The evidence of the shift of neighbour interactions from negative to positive had been accumulated along a gradient of environment stress for decades in plants, but both shift and positive coefficient of size-density-scaling have not been studied. Almost all of the debates on scaling relationship between size (mean individual mass, m) and density (d) were related with the values of the coefficient, -3/2, -4/3 or varies with them, which is also a key challenge for the theory of metabolic ecology. We predicted that the coefficient of size-density-scaling should shift following neighbour interaction from negative to positive along a environment gradient based on the quantitative relation between m-d-scaling and relative intensity of interaction (RII). The prediction was tested by a large scale experiments along a moisture gradient from south-east, Hangzhou, to north-west, Dunhuang, in China.
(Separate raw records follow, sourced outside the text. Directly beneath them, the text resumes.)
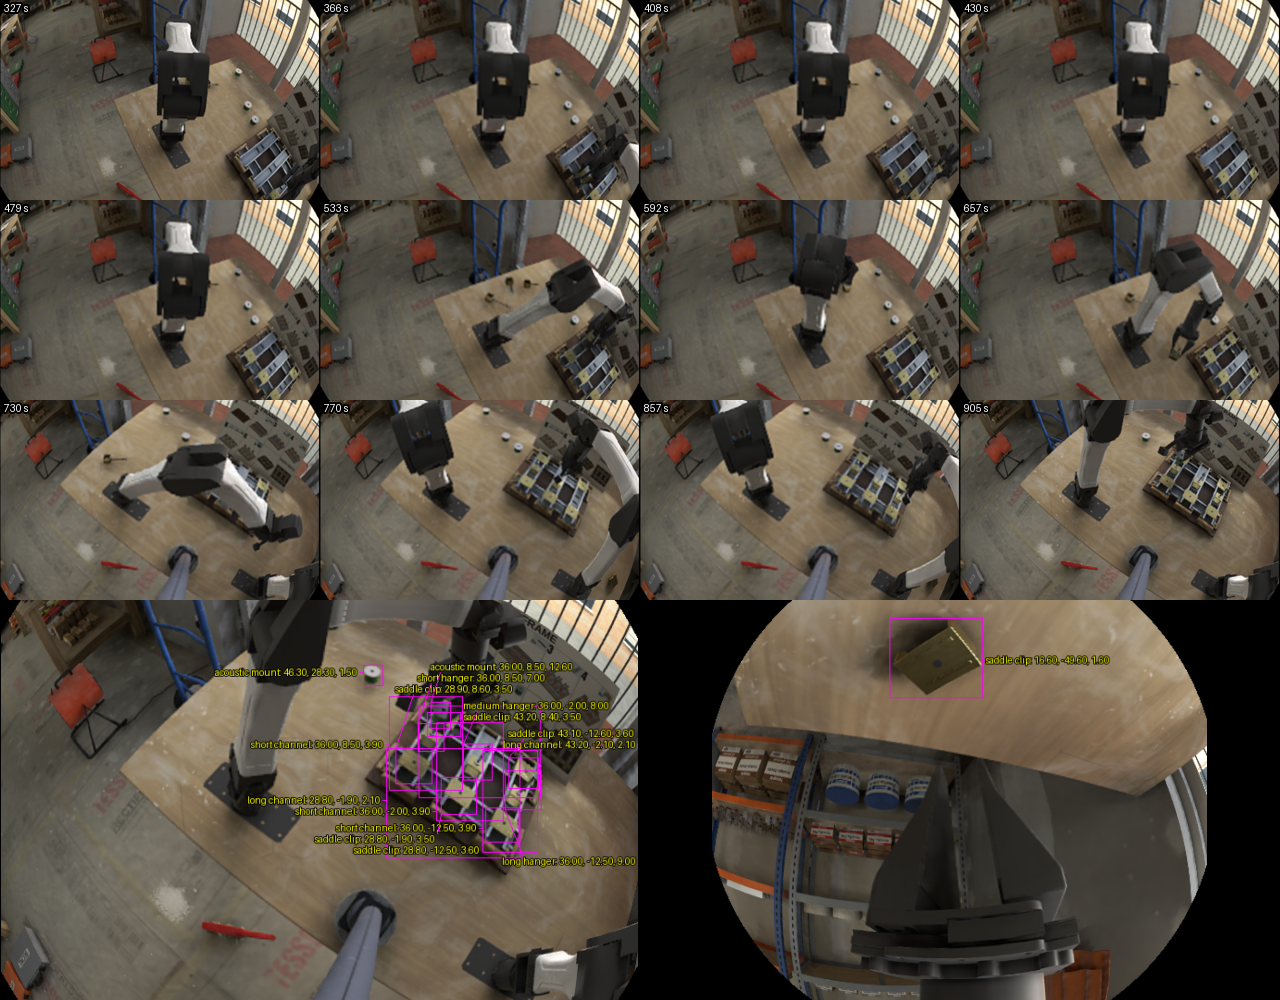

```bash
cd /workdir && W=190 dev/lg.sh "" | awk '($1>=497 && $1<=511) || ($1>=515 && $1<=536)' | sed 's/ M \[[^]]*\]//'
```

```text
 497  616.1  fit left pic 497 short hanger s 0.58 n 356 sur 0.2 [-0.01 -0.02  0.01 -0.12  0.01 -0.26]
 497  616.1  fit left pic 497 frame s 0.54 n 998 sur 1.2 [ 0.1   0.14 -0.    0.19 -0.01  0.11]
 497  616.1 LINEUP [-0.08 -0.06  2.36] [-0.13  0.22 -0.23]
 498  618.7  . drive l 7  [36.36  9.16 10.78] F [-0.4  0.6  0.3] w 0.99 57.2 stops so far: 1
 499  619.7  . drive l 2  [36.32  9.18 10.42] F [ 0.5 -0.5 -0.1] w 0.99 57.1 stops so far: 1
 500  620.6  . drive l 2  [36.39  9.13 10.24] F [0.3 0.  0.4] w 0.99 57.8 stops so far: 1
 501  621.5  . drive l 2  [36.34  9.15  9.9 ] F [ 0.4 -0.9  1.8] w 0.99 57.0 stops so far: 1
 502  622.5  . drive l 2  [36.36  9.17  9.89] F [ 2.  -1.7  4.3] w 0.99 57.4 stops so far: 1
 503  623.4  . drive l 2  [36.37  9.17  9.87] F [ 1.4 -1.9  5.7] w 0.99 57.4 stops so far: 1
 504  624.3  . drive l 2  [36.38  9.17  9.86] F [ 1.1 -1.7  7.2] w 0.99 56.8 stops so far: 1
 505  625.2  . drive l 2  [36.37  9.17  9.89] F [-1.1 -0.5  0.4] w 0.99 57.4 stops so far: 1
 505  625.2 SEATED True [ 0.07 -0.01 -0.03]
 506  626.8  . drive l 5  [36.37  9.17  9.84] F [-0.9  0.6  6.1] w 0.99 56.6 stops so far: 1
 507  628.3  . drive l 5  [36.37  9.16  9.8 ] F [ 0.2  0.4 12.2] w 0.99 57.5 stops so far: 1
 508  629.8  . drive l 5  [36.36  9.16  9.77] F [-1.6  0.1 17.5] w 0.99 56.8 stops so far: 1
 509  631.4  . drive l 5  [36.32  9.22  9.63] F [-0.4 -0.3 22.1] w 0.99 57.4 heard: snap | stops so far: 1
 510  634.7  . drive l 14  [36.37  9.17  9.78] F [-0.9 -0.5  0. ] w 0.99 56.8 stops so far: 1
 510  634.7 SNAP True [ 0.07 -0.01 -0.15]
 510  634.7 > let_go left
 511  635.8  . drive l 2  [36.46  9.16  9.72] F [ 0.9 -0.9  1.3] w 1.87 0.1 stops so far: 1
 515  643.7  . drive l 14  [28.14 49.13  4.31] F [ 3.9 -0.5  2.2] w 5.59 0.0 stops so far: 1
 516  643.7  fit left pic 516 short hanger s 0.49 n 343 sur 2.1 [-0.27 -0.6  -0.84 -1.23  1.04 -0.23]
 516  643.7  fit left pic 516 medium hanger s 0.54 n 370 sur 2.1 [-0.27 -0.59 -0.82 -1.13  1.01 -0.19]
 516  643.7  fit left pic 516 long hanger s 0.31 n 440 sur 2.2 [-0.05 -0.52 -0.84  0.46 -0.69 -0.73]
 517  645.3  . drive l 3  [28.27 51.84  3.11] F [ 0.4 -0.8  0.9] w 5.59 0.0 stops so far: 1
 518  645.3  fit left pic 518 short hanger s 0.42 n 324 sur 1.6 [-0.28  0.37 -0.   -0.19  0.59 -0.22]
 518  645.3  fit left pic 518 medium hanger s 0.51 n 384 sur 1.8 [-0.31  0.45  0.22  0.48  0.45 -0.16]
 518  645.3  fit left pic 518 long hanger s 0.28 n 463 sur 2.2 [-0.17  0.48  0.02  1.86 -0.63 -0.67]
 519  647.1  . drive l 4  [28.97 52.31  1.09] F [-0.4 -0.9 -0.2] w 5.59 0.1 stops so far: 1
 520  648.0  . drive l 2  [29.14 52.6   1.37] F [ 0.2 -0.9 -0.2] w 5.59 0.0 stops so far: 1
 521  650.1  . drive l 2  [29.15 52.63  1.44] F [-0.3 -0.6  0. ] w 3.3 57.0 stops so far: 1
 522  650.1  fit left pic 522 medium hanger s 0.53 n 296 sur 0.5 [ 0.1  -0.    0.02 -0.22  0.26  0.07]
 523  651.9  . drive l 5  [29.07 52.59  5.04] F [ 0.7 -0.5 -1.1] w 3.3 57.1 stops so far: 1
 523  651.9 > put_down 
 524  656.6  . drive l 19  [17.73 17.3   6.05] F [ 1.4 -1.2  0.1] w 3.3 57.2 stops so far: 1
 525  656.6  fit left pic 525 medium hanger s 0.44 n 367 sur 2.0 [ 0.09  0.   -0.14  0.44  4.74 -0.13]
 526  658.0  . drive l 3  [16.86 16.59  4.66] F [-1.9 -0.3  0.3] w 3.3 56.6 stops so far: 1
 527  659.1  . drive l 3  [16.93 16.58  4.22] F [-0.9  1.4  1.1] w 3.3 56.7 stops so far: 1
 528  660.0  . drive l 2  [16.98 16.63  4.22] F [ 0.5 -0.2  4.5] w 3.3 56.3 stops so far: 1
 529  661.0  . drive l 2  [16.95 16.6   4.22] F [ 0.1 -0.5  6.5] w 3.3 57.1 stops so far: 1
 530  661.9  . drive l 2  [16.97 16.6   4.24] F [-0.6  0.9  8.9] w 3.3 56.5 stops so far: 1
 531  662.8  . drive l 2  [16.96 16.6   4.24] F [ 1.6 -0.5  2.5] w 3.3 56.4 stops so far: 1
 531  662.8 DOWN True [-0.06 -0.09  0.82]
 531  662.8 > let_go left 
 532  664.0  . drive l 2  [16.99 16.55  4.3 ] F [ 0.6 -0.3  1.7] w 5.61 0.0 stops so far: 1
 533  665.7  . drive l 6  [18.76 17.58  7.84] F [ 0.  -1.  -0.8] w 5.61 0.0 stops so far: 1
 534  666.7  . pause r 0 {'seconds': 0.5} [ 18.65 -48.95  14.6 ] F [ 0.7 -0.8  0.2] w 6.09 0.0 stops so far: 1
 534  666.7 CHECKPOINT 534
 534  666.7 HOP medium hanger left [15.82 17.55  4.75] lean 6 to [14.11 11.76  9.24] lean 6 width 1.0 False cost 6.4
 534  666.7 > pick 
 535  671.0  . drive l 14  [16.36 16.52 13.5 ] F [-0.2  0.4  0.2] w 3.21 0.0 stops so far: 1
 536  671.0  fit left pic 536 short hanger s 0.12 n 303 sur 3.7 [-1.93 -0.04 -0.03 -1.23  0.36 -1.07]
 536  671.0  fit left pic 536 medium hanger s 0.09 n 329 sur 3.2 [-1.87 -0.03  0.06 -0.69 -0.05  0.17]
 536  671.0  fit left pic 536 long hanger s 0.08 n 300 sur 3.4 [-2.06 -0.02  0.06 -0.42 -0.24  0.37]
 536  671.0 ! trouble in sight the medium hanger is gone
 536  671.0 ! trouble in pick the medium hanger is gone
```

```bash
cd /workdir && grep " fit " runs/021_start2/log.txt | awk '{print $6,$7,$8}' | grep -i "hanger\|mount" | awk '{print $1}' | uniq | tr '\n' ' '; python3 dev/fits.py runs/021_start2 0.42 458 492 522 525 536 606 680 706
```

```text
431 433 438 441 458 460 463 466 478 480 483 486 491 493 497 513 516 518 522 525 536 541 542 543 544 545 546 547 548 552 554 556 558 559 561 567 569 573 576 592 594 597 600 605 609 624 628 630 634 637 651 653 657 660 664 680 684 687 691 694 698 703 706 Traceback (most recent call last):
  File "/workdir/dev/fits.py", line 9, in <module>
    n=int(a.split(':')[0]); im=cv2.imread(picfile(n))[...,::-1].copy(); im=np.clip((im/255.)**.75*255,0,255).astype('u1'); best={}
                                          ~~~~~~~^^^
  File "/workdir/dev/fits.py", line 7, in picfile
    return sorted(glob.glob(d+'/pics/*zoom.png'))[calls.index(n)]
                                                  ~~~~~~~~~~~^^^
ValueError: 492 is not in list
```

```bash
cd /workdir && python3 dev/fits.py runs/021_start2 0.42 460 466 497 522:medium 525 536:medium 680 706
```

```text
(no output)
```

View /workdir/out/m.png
The scaling exponent, RII and other related indexes were measured at 10 selected plots along the annual mean precipitation/ temperature gradient.

Results/Conclusions

     The data showed that (1) the coefficient of m-d-scaling shifted from negative to positive following RII with the decreasing of productivity along the moisture gradient, (2) the shift may be driven by the coupled increasing of root/shoot ratio induced by the moisture deficit along a moisture gradient, (3) The positive scaling and RII may be the main driving force to cause the patch distributions in arid vegetation. The results may be useful for resolving the debates of obvious vary of exponent value in evaluating theory of metabolic ecology and  understanding the response of vegetation to climate change. We argued that human use of vegetation, such as grazing, should be forbidden in the environments at which the m-d scaling exponent and RII are positive for preventing desertification.